Stars and Hearts
Tuesday, December 27, 2022When I was a little girl, I was partial to doodling stars and hearts across any piece of paper or surface I could get. Doodling, in some way, is a cross between writing and drawing; with my handwriting being terrible and no talent whatsoever in the drawing department, I was doing a shoddy job at leaving a trace of handmade hearts and stars across scraps of papers, diaries, books, and walls even.
I don't remember being schooled for this, but what I do vividly remember is my mother gamefying this into a parenting lesson. In hindsight, all core memories (thank you for nothing Pixar/Disney) are shaped through this gamification of parenting approach—where my mom ascribed coolness or uncoolness to a 'thing' and I believed that to be the holy grail. In this case, the gamification said the stars are cool and the hearts are uncool and how I should try to include the star in my name; in the "i", instead of the regular dot, add a damn star. This would also be indicative of how I'm a fucking star and at the same time, hearts are too tacky, ew ew ew. Somehow, hearts extend to explain romance and who wants romance when we prefer humour, right?
Soon, the heart made a clean exit and I tried my best to perfect the star illustration. It was my go-to motif and design. If I wanted a pair of earrings, it had to be in the shape of "stars", if I wanted a t-shirt, I'd go for the stars (never mind my name actually meaning the light of the moon that gets rid of the darkness), basically, the star went everywhere I went.
To think that our parents were doing ham by telling impressionable minds things is to understate a situation here; that the heart motif, somehow, became a sign of weakness. If I saw one on any garment or stationery or gift item of any sort, I'd scowl. This continued all the way into my teens and 20s. Hearts in songs or illustrations or anything instantly became tacky. It was also indicated in a way how my first tattoo at 18-19 came about— a star nursing a bass clef— and not a heart housing a bass clef, even though the latter would make more sense.
Years later, the heart made an impression in my life. As a pattern on my ankle socks, on the back of a phone cover (even though I consistently fought the urge to call myself tacky), as a part of my signature (that I use across all my bank documents, thank you very much) and even when it came to picking garments.
I don't know how it happened and I don't know when I stopped believing in the gamification of cool vs uncool but the heart became cool one day and I went with its public and private consumption.
I won't lie when I say that sending heart emojis, to this day, makes me hella uncomfortable but I suppose when you "like" things and Instagram drops a heart, as a sign of acknowledgment, a marker to indicate that you've heard them and have nothing else to contribute to their fine point, dropping a heart seems more kind than needy. That, in being needy and heart emoji or illustration, no longer stood as mutually exclusive. It isn't cringe when I send a random person a purple or yellow or orange "heart" because it is perfectly acceptable to this cheesy and the heart doesn't have to mean you're opening your legs for them or proclaiming your love with them.

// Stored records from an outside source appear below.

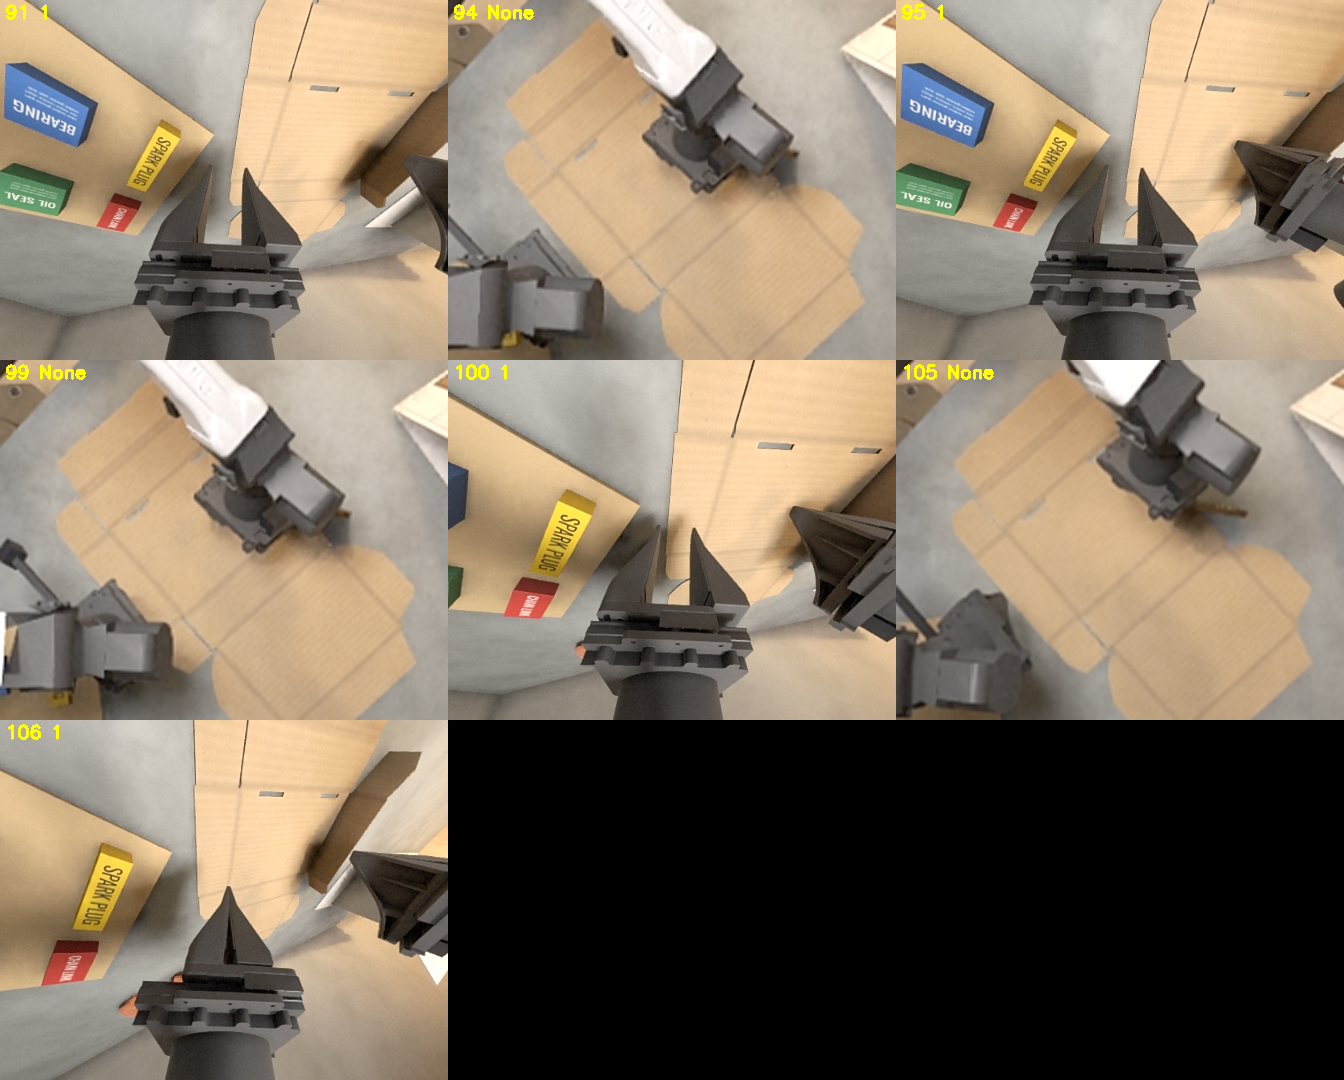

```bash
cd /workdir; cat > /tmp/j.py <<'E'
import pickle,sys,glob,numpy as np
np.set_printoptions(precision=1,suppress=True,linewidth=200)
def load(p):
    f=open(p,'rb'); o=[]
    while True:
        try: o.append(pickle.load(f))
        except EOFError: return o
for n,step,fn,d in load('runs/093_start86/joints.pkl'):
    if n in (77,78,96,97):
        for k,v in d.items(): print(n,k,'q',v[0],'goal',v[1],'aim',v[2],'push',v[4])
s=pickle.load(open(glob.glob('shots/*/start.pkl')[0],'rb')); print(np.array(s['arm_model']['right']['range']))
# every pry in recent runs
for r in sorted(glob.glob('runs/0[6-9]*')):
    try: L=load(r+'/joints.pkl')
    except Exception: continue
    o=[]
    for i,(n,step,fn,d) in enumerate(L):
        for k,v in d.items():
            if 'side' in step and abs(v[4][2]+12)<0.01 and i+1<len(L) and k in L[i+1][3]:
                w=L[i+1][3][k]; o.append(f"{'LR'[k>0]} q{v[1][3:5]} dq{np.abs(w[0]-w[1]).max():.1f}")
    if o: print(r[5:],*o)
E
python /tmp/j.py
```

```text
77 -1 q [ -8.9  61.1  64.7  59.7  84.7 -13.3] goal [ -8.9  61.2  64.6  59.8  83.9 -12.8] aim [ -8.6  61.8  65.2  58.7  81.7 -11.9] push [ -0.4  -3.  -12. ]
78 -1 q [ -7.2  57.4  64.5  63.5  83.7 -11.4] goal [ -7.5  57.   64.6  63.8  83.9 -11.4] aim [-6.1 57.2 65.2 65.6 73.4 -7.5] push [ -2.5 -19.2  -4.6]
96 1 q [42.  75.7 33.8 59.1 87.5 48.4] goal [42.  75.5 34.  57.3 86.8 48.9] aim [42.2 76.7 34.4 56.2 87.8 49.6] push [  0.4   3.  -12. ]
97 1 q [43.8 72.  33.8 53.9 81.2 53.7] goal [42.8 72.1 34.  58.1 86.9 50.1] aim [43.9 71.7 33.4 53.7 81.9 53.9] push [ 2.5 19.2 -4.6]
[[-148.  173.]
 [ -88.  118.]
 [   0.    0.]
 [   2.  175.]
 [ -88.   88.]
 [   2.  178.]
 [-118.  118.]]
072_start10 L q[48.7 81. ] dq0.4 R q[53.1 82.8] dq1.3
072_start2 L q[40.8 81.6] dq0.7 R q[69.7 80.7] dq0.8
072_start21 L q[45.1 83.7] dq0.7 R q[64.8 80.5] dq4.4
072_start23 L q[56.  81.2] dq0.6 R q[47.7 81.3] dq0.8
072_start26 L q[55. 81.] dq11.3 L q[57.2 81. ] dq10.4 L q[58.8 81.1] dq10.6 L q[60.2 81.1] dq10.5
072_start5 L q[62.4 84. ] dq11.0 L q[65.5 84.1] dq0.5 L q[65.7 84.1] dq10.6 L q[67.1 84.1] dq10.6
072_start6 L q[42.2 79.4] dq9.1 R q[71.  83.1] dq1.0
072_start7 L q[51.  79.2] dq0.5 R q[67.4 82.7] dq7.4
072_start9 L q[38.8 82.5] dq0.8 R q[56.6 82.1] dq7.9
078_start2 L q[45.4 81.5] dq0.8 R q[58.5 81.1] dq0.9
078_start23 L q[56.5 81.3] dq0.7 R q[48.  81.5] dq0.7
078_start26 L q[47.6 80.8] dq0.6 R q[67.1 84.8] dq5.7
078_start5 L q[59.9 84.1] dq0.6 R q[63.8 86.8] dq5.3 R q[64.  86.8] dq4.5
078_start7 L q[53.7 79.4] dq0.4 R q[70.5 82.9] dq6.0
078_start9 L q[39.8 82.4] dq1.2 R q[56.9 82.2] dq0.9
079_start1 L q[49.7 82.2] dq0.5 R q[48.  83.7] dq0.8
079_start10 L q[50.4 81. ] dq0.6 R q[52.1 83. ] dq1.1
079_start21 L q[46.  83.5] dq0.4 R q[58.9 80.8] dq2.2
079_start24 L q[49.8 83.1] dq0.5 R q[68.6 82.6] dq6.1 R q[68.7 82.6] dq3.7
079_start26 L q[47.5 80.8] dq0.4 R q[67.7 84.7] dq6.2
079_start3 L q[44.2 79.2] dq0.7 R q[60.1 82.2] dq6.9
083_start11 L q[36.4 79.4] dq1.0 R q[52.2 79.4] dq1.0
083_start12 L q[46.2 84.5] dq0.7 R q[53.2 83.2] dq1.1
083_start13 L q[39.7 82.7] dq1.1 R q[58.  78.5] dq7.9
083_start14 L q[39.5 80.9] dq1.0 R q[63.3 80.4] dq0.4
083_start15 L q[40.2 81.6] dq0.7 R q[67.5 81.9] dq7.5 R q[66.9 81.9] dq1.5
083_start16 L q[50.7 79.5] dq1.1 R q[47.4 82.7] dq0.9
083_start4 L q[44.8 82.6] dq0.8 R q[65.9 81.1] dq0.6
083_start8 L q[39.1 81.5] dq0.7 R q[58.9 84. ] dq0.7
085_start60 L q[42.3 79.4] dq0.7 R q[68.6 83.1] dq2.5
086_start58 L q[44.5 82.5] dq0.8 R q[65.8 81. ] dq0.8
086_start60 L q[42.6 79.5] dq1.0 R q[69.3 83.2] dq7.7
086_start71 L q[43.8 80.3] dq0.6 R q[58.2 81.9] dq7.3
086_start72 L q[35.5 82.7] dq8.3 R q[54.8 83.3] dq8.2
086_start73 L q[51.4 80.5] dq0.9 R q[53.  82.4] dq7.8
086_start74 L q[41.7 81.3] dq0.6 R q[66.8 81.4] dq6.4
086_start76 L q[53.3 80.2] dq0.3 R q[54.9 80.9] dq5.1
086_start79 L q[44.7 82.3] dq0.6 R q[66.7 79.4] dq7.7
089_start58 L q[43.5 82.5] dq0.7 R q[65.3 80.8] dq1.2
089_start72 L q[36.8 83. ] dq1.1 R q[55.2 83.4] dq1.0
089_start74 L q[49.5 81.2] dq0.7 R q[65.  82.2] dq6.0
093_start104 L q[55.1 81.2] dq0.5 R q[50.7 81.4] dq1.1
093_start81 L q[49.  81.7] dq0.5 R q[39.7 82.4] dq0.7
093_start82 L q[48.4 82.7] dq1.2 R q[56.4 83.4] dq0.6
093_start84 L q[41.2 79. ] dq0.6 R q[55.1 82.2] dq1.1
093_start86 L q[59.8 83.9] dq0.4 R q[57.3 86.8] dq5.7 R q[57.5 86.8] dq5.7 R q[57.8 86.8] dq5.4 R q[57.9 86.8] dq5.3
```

Over the years, all these markers have lost their original ascribed value. A handshake is more of a firm reminder that I want to go down on someone than it is of agreement (who am I kidding, a handshake could mean both), a silent eye emoji could mean I'm looking at you for being just as depraved as me at the moment, but the humble heart? It just lost its damn value when it became ordinary, every day "like" for "like" and shut the chat. In the past year, even when the guy I was hopelessly in love with sent me a heart, it felt clinical. I was back where I was with my relationship with both heart and stars— in my head as an everyday iconography that I enjoyed drawing (in this case using as emojis) and sharing with everyone.
Does it mean I took a chance on hearts and it paid off? Maybe.
All I needed was that one chance or buying one personal use item with the heart on it while leaning on it and seeing the heart truly isn't cringe now and maybe this isn't all about finding things awkward or not. Sometimes, it's about new learning lessons and keeping the old ones at bay—make the same mistake twice, invest in drawing hearts, and maybe find that the second chance and the repeated outcome yield different results and that you had nothing to worry about. Sometimes, taking a chance on something or someone is the kindest thing you can do for yourself and for others and you'll realize that there is a lot more you have to learn and accept than just knowing "heart is cringe" at face value cause someone trustworthy told you so during your formative years. Hearts can be cool and cringe all at once, just like stars can be ugly and pretty altogether. The tattoo on my ankle is a gentle but pertinent reminder to me daily that people in your life can be wrong and that holding yourself tightly and being shriveled can do you no good sometimes. All it takes is a wild leap into that impulsive act or route of craziness and seeing how it can liberate you.
This post has nothing to do about stars and hearts. It has everything to do about you.